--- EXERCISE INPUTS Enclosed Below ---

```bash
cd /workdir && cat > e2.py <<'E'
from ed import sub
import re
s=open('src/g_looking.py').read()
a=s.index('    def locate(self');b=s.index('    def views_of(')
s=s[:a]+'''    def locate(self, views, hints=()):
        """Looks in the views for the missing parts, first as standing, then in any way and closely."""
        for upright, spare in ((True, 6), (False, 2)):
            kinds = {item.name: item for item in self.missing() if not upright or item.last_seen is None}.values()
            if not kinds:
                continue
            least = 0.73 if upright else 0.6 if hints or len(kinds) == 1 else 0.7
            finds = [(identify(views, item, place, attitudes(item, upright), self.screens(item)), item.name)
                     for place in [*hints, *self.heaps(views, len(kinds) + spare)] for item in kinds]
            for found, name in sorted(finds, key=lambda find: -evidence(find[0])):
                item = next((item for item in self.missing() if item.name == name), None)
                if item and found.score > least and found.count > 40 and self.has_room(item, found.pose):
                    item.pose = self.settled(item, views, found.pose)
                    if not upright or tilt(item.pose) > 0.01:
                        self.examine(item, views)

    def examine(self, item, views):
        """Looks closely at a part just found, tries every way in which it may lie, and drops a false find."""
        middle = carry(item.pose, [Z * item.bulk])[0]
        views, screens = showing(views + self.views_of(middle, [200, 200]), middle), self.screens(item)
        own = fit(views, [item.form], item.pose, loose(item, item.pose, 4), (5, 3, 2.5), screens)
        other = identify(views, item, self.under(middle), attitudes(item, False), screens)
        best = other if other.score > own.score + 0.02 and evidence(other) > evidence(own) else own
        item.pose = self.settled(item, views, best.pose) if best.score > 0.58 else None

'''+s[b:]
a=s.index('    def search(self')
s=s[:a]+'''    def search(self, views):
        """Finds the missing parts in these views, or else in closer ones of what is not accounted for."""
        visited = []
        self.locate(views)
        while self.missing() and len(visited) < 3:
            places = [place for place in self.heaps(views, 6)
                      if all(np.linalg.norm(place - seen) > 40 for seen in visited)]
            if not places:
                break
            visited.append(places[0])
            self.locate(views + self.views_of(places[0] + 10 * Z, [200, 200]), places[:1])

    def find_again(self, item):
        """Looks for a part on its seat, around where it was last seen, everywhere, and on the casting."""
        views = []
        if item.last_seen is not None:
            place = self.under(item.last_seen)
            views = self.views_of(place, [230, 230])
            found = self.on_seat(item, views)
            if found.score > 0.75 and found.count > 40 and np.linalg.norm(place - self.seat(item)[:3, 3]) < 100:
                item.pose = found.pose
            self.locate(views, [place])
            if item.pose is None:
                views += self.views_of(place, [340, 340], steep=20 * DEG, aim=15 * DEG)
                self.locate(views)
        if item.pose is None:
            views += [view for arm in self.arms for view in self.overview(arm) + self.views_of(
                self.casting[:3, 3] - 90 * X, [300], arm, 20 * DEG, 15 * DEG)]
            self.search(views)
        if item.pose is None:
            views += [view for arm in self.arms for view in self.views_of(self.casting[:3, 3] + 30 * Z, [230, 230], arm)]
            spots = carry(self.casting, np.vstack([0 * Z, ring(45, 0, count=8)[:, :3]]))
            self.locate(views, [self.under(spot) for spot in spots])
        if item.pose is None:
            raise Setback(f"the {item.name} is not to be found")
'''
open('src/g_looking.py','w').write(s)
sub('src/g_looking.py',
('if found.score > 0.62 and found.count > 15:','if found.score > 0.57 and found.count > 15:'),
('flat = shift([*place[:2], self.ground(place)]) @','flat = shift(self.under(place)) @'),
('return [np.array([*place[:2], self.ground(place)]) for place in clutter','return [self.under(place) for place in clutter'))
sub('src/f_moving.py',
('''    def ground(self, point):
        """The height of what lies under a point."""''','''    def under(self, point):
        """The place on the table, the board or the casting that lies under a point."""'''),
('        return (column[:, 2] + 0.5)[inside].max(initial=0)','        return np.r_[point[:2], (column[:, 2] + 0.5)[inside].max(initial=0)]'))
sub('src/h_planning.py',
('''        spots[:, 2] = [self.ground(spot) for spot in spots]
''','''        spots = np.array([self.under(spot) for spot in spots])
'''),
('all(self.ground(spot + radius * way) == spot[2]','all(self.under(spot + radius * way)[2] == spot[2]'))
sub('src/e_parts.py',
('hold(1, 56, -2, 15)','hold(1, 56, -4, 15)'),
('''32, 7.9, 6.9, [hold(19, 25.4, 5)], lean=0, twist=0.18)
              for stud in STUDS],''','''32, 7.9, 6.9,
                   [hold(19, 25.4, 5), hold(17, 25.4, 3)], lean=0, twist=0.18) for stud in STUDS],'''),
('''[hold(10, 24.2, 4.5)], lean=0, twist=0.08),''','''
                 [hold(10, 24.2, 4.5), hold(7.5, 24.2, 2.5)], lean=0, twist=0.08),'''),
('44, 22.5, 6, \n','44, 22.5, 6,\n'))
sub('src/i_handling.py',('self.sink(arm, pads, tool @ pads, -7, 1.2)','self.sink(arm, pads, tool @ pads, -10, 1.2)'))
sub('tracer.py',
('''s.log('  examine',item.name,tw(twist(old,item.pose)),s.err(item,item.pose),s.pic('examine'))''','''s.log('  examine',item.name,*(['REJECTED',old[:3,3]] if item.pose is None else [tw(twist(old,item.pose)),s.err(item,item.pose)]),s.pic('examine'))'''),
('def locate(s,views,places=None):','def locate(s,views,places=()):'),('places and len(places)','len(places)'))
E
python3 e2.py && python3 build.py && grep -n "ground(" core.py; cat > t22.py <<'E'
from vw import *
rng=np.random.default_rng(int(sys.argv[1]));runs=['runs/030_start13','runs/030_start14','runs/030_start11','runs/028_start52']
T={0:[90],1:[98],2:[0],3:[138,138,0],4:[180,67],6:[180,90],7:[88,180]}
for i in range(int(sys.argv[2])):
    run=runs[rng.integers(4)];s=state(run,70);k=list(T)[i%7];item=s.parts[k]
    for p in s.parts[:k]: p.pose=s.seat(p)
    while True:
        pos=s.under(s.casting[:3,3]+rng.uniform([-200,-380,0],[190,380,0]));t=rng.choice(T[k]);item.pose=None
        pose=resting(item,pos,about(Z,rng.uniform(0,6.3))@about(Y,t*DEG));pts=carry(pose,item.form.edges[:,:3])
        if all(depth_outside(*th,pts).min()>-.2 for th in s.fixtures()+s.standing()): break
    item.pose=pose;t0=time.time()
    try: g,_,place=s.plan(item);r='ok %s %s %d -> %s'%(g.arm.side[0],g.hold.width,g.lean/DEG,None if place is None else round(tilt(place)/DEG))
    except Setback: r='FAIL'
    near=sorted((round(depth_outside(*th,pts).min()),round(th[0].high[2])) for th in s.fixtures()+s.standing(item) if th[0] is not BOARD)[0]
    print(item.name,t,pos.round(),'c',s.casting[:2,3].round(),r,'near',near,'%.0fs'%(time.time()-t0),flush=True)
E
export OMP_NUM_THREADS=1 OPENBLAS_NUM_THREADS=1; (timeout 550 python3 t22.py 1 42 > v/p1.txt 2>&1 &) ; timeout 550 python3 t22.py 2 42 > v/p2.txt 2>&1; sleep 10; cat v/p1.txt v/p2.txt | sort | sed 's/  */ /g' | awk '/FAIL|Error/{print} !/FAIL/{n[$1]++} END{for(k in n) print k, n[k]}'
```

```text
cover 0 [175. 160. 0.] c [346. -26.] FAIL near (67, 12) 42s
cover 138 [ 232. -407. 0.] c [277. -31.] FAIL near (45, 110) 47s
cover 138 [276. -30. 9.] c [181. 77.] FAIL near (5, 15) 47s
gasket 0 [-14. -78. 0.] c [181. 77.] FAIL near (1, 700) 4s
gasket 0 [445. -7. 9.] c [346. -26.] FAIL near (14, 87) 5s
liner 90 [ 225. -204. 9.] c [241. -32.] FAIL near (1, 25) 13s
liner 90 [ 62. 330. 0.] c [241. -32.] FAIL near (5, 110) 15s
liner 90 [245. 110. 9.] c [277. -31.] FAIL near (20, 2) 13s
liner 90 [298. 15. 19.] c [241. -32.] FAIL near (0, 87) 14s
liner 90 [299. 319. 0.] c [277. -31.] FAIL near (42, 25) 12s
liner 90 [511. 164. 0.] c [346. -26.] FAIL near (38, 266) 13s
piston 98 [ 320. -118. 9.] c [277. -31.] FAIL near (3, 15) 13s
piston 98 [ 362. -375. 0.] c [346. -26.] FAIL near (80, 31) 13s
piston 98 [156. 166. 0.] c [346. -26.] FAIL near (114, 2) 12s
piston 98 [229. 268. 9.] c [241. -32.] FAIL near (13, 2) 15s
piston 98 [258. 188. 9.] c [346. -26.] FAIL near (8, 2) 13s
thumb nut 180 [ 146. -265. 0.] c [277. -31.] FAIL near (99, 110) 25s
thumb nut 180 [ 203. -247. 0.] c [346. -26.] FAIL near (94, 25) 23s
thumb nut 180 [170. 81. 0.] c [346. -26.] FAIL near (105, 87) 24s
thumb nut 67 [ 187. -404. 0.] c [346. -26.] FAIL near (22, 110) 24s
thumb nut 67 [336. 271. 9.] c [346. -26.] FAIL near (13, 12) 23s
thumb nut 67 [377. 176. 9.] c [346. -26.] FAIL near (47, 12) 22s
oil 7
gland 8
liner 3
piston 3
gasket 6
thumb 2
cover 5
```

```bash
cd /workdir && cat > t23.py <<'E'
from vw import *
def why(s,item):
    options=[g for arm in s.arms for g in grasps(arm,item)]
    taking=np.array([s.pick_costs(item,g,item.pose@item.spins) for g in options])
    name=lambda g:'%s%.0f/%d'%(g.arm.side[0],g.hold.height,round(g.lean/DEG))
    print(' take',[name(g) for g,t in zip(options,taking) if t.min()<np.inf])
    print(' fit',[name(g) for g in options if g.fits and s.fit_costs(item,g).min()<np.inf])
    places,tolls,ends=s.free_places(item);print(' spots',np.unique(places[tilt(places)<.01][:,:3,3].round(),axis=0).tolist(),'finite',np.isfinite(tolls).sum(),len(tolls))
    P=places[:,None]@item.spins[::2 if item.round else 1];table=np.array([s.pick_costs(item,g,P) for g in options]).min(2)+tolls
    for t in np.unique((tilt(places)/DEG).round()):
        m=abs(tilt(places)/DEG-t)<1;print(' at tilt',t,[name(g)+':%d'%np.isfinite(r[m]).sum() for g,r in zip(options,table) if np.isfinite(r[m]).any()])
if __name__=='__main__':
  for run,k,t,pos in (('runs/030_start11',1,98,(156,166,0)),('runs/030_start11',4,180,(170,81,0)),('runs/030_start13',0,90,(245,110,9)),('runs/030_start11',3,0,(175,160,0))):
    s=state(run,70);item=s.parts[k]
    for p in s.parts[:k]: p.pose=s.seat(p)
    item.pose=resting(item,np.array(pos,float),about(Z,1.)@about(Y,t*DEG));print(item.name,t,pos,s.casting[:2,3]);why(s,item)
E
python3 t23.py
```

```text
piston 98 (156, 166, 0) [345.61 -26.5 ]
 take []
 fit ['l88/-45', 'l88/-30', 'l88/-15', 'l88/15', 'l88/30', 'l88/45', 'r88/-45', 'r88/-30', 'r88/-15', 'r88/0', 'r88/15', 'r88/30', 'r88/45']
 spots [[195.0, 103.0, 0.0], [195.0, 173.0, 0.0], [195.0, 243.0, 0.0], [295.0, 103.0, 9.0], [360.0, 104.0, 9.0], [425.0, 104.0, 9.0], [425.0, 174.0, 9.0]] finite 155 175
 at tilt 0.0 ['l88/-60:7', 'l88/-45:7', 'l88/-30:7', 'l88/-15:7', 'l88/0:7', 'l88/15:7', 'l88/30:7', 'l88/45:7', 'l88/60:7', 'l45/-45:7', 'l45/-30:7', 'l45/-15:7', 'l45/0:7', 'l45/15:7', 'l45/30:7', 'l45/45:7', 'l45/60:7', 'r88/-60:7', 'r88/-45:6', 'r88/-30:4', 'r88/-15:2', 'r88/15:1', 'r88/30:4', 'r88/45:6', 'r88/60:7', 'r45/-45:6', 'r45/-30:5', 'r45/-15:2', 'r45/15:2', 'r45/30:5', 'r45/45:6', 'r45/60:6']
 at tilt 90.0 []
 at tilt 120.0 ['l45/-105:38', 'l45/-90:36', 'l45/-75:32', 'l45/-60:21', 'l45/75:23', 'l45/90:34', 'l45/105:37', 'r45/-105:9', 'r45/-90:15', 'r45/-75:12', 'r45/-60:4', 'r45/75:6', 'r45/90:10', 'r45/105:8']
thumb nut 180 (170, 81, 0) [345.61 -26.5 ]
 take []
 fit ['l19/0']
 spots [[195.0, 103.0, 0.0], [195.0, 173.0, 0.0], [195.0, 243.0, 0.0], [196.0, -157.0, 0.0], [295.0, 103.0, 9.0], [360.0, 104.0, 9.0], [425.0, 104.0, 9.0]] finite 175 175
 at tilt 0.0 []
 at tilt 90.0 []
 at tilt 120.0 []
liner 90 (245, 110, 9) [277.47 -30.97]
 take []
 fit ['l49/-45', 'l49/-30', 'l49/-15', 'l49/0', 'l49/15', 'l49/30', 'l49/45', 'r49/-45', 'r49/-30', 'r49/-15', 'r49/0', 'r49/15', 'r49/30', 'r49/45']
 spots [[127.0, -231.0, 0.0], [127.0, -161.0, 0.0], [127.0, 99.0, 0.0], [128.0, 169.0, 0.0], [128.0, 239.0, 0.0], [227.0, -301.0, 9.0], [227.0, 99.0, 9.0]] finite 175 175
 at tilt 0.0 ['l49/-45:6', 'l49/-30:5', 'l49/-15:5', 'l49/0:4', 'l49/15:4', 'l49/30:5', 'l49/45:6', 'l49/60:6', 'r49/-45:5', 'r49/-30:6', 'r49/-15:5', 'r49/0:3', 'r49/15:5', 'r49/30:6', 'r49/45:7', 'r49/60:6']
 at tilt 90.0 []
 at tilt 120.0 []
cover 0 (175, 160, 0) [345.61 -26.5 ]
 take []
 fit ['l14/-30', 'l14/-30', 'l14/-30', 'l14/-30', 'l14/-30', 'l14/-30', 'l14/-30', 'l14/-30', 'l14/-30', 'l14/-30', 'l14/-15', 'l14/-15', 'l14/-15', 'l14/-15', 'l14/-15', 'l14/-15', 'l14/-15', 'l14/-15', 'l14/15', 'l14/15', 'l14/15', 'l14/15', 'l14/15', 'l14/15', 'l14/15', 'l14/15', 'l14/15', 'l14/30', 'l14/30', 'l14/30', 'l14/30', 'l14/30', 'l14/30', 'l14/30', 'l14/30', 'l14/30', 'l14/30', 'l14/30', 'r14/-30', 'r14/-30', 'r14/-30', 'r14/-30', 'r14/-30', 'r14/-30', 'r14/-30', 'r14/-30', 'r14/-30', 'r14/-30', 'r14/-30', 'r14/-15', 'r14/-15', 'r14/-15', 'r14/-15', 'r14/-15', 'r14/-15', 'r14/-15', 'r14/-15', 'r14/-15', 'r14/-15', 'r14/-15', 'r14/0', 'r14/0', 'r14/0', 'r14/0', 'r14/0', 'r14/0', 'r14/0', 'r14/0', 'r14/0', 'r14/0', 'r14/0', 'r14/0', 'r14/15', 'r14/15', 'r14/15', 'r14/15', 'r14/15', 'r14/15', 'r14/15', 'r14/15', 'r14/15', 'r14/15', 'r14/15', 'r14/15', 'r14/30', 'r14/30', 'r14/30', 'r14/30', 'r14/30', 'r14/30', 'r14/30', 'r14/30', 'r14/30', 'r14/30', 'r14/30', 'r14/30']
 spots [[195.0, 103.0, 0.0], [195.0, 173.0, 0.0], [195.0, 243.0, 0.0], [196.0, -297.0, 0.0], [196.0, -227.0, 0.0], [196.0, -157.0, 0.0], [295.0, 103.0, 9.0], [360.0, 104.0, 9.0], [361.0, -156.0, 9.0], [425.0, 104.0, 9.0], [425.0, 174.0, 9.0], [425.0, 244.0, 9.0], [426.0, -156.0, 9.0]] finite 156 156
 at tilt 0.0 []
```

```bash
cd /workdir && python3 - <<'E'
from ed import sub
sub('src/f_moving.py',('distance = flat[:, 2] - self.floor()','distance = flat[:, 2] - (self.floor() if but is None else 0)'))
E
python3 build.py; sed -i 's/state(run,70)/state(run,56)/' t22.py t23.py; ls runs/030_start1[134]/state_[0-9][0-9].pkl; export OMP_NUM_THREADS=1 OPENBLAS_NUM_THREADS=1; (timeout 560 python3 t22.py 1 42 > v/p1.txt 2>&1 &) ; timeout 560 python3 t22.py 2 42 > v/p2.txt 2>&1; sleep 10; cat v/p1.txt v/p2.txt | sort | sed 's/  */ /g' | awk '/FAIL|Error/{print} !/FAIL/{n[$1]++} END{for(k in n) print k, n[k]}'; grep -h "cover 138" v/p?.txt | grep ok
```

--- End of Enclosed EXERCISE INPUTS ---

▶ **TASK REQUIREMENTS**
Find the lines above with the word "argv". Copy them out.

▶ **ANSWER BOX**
rng=np.random.default_rng(int(sys.argv[1]));runs=['runs/030_start13','runs/030_start14','runs/030_start11','runs/028_start52']
for i in range(int(sys.argv[2])):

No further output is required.